In reality, though, while the selection depleted quite a lot, I really only needed to purchase one carton of twelve, which I did.  It was the enjoyment of choosing from among endless possibilities which disappeared.

Perhaps a smaller retailer not required to sell in bulk would carry smaller quantities of each brew but a more interesting selection of the brands that were stocked.  That turned out to be the case.
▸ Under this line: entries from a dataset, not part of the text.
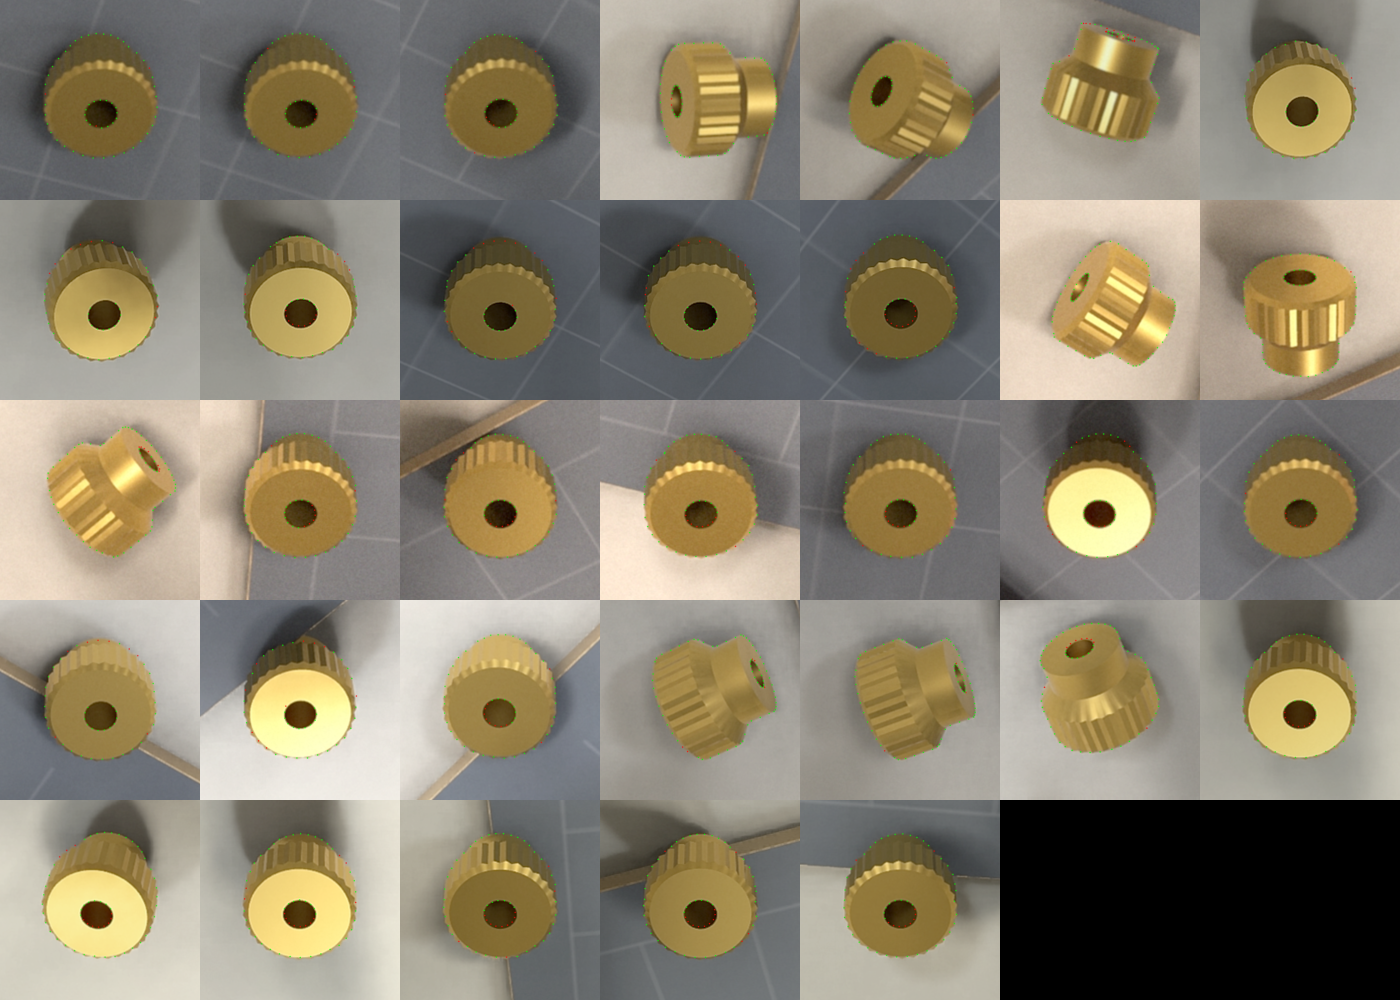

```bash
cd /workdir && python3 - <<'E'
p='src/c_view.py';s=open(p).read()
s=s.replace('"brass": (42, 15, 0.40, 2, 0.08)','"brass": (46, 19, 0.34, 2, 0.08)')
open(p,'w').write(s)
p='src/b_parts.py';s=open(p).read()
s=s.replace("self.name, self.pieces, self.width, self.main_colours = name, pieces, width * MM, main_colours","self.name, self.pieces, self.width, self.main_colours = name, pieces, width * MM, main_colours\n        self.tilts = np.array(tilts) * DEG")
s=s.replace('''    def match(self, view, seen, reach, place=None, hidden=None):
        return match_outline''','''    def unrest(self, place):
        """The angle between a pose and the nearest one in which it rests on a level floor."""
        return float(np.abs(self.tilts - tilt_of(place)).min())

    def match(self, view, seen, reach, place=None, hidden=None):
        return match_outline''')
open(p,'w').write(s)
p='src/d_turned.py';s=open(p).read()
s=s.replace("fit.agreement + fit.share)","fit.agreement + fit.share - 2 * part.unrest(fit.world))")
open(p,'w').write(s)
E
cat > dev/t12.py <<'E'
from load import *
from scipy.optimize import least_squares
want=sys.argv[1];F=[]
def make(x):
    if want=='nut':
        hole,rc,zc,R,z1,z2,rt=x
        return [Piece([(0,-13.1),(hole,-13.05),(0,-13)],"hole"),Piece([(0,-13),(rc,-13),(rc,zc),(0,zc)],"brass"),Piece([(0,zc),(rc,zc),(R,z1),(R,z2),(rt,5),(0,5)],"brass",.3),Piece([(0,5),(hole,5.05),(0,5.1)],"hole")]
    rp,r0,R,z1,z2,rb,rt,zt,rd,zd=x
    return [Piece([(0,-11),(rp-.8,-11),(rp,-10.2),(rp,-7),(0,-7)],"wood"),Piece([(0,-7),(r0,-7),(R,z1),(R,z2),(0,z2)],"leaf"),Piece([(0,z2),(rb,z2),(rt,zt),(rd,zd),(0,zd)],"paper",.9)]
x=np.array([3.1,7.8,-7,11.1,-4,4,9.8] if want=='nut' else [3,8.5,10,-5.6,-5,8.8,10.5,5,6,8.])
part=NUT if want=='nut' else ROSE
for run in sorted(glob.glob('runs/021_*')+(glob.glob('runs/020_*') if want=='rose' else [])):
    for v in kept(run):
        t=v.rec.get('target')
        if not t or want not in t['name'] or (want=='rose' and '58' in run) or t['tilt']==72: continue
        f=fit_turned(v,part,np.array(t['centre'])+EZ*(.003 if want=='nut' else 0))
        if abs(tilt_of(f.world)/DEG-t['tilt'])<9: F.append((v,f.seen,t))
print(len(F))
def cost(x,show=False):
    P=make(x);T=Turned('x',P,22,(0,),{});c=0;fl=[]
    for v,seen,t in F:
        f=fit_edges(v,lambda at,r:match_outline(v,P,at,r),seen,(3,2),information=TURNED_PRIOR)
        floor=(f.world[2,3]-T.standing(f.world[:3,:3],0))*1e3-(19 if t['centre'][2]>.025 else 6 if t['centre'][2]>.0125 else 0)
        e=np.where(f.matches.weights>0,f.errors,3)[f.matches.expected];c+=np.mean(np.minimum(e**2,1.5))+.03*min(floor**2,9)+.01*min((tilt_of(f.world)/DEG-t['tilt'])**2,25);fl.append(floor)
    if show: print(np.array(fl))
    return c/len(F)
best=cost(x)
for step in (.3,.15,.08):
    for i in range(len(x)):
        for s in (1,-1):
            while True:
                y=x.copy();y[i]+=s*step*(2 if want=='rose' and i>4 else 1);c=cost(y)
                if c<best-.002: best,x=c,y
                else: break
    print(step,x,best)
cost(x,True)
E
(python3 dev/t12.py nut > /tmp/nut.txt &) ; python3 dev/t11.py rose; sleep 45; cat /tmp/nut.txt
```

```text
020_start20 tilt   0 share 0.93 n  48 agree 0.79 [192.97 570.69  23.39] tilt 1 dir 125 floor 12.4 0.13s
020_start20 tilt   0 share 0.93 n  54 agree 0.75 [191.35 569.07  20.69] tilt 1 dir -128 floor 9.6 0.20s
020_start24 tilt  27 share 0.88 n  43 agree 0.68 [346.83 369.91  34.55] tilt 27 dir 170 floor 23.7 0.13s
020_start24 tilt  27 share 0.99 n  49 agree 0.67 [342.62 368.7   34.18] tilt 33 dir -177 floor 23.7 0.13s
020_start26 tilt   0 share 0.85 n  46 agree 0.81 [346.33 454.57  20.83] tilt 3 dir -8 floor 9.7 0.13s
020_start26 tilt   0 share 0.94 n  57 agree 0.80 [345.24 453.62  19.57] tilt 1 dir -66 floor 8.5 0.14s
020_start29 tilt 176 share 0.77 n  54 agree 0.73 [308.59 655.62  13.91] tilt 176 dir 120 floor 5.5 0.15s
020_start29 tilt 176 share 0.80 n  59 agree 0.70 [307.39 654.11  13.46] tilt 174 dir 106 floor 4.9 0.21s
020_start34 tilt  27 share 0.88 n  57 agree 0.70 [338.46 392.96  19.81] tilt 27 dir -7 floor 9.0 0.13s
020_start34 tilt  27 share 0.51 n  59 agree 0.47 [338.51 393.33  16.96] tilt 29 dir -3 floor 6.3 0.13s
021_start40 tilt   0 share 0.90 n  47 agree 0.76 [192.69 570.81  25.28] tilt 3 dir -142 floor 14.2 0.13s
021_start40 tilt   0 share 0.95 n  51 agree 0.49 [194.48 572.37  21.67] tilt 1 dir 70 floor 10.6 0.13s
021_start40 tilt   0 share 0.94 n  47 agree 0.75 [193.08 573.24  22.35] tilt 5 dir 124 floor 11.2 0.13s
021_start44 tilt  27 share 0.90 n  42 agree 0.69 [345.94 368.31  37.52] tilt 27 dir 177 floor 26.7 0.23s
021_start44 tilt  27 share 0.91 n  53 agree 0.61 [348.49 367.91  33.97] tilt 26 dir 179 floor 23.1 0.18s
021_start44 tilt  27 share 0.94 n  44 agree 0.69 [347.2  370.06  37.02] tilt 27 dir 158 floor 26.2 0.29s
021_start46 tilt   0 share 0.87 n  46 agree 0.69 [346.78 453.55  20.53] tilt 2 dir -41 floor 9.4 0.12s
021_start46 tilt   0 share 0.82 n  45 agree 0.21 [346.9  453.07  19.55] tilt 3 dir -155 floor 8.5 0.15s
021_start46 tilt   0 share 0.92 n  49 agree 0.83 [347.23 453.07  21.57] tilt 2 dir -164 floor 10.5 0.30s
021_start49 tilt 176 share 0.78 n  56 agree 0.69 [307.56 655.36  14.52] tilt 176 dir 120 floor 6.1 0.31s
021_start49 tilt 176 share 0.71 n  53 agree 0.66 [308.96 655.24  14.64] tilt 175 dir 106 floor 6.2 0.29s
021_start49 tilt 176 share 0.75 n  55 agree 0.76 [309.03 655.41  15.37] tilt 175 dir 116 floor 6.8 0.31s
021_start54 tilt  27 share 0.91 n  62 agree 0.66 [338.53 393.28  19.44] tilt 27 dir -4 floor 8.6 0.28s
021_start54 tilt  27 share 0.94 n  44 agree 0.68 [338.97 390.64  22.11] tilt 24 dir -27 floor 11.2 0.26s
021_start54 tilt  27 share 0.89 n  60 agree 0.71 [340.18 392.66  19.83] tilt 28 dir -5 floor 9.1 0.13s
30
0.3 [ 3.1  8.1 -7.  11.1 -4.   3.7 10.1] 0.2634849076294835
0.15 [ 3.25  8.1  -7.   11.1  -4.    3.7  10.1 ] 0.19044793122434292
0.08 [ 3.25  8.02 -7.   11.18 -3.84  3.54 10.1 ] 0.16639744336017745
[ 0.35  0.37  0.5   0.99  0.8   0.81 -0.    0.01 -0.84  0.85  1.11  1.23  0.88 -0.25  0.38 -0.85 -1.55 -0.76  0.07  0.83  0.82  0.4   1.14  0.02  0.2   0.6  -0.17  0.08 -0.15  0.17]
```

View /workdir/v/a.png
Prior to big box liquor coming to the area, the store with the best reputation for variety could be found not far from my synagogue.  The place of worship has relocated so I have almost no reason to be in that neighborhood.  However, sometimes I need to visit the medical complexes as a blood donor or a patient.  To get home, I exit the highway north, but if I exited south instead, it would take me to this once premier liquor store, that remains a place for specialty or niche potables.

Not many shoppers early on a Tuesday afternoon.  Some promotional twelve packs at the front door, but most option along the left wall.  Many refrigerated.  Following the length of the wall new options appeared, then turn right and there were some more.  Brands familiar only to the home state where brewed.  But also mid-sized producers, which is what I got.  A basic Fat Tire Ale, which rang up $2 more at the register than on the price label, but I just wanted to get this so no challenge when I offered my credit card.  Toted it to my trunk, drove home.

After recovering a little from the platelet donation, I took each half-case inside, placed two bottles of Black & Tan and two bottles of Fat Tire in the refrigerator.  It will take a while to consume all 24 bottles.

I do not know why the experience of purchasing beer has declined.  It may be limitations of supply chain that affect most other manufactured products. Even small operations depend on ingredients produced far away, just the right hops from a contractor, barley and other grains, the flavorings that may add, perhaps water treatments.  And there are labor concerns.  The really local breweries have a proud owner-brewmaster.  Anything larger needs employees, including some skilled ones.

My own consumption is not that much, maybe five selections over the course of a year at retailers, a few more than that if I go out once or twice a month.  Even with what appears an annoyingly restrictive selection, I will still have an acceptable bottle or pint of suds to go with supper when I want it.